Replies:   Crumbly Writer
Crumbly Writer 🚫

@LupusDei

I've always noted the same thing concerning self-publishing. If you charge the recommended increments ($0.99), few take it seriously since they see anything sold at a discount as being 'cheap' (a subconscious association).

Yet simply charging even dollar amount (round figures) and charging more per copy, your work generally gets taken more seriously. As a former economist, this is known as the law of supply and demand, as the more something is priced, the more it's valued.

So rather than charging a mere $0.99, I'd typically charge $10 or $15 (for initial releases, while I'd charge $7 to $12 for my older books, plus I'd offer discounts for early releases (to boost my initial release numbers to get higher ratings) as well as offering entire series, also at a substantial discount, which meant money in my pocket, rather than a potential that may never come to fruition (practicality vs theory). As once someone does spend that much, they're also more likely to actually read the entire thing (classic reverse psychology).

Joe_Bondi_Beach 🚫

@Crumbly Writer

Yet simply charging even dollar amount (round figures) and charging more per copy, your work generally gets taken more seriously. As a former economist, this is known as the law of supply and demand, as the more something is priced, the more it's valued.

This isn't quite right. When the price of widgets (such as a book) increases, more widgets will be produced. So when I see books getting a good price, I write more books. However since more books / widgets are now available but at higher prices, demand for the widgets will decrease.

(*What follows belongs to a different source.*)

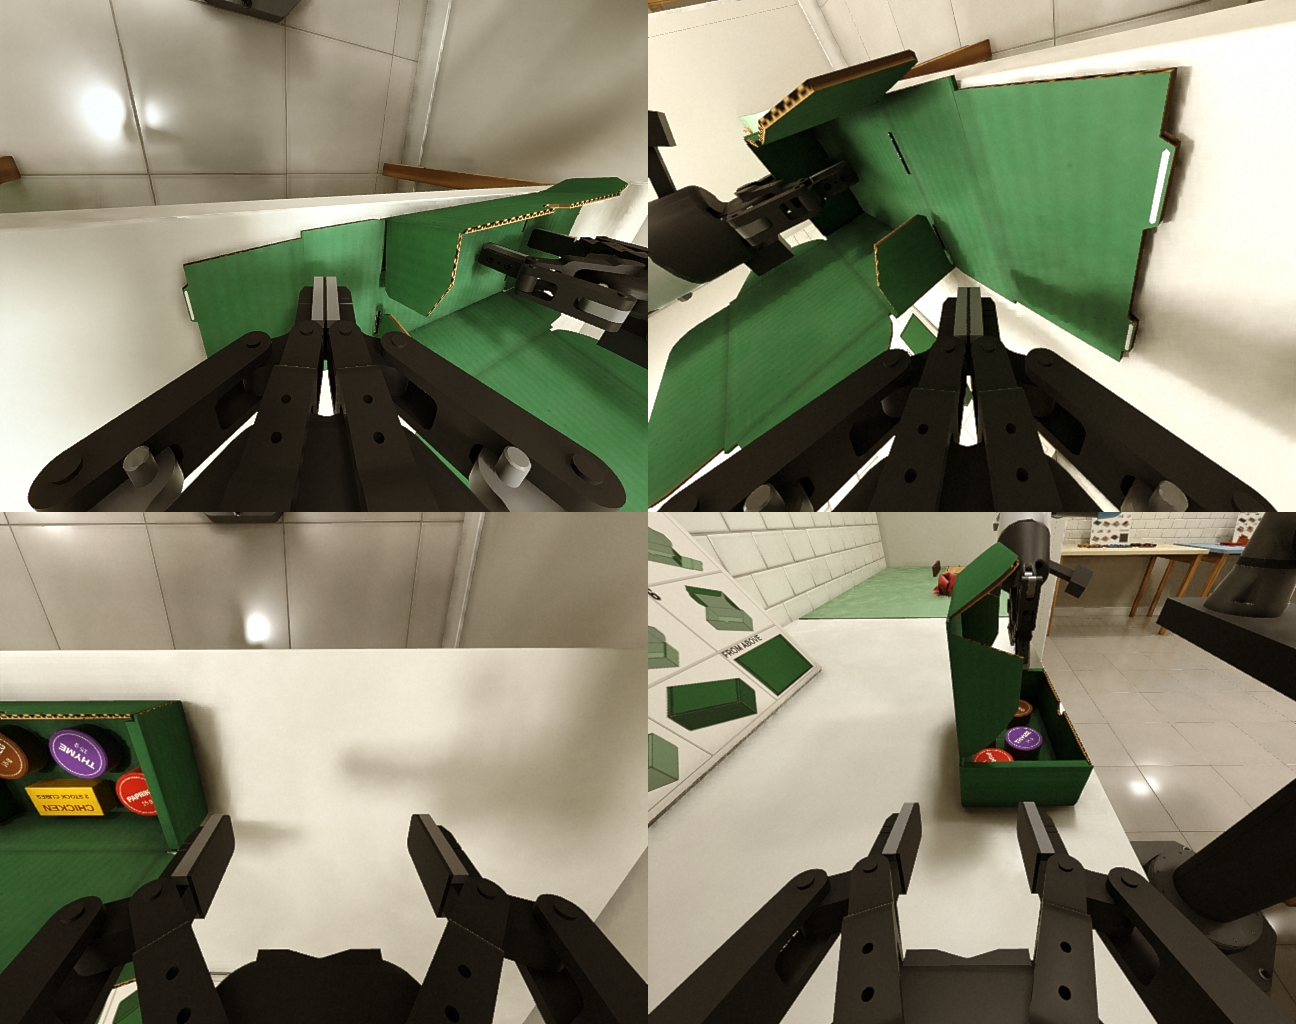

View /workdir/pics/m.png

In other words, raising the price will increase supply as other producers hope to take advantage of increased profits, but since there's more product competing at higher prices, demand goes down.

All that said, if increasing the price of your book creates value in the mind of the buyer and more sales, more power to you.

~ JBB

LupusDei 🚫
Updated:

@Crumbly Writer

In late Soviet system privilege was defined by availability rather than price that sometimes could be very low (especially against supply/demand expectations) but no material thing was entirely free. By 1994 however, everyone had already learned that a free newspaper is literally nothing but advertisements and we had a couple of those around (it's actually possible the stigma of that was why I didn't carry any at all).

My attempt to distribute for free was a catastrophe, my very limited supply (while copying and paper up to certain amount was free to me (later I had buy part of paper for larger circulation editions myself), operating the machines, sorting and stacking required own labor and time anyhow) was pulled by the wrong people and quite literally thrown on the floor and trampled on. Asking a fee created a useful filter, and while sales required labor, it also forced interaction with the public on me (for the most part I did most of the selling personally, especially early on, later I also delegated that).

Profit was secondary consideration. I still distributed for free what initially was a significant percentage: a certain amount of copies went to school's library and teacher's lounge, principal's office, and other official requests, and my pricing was flexible with personal discounts and free copies 'smuggled' to important people if I felt like that. But since there was a nominal price, those too felt special to the receiver. As a result copies were shared and traded from hands to hands by interested people who actually paid attention to the content, instead of being frivolously destroyed by hooligans without really looking at.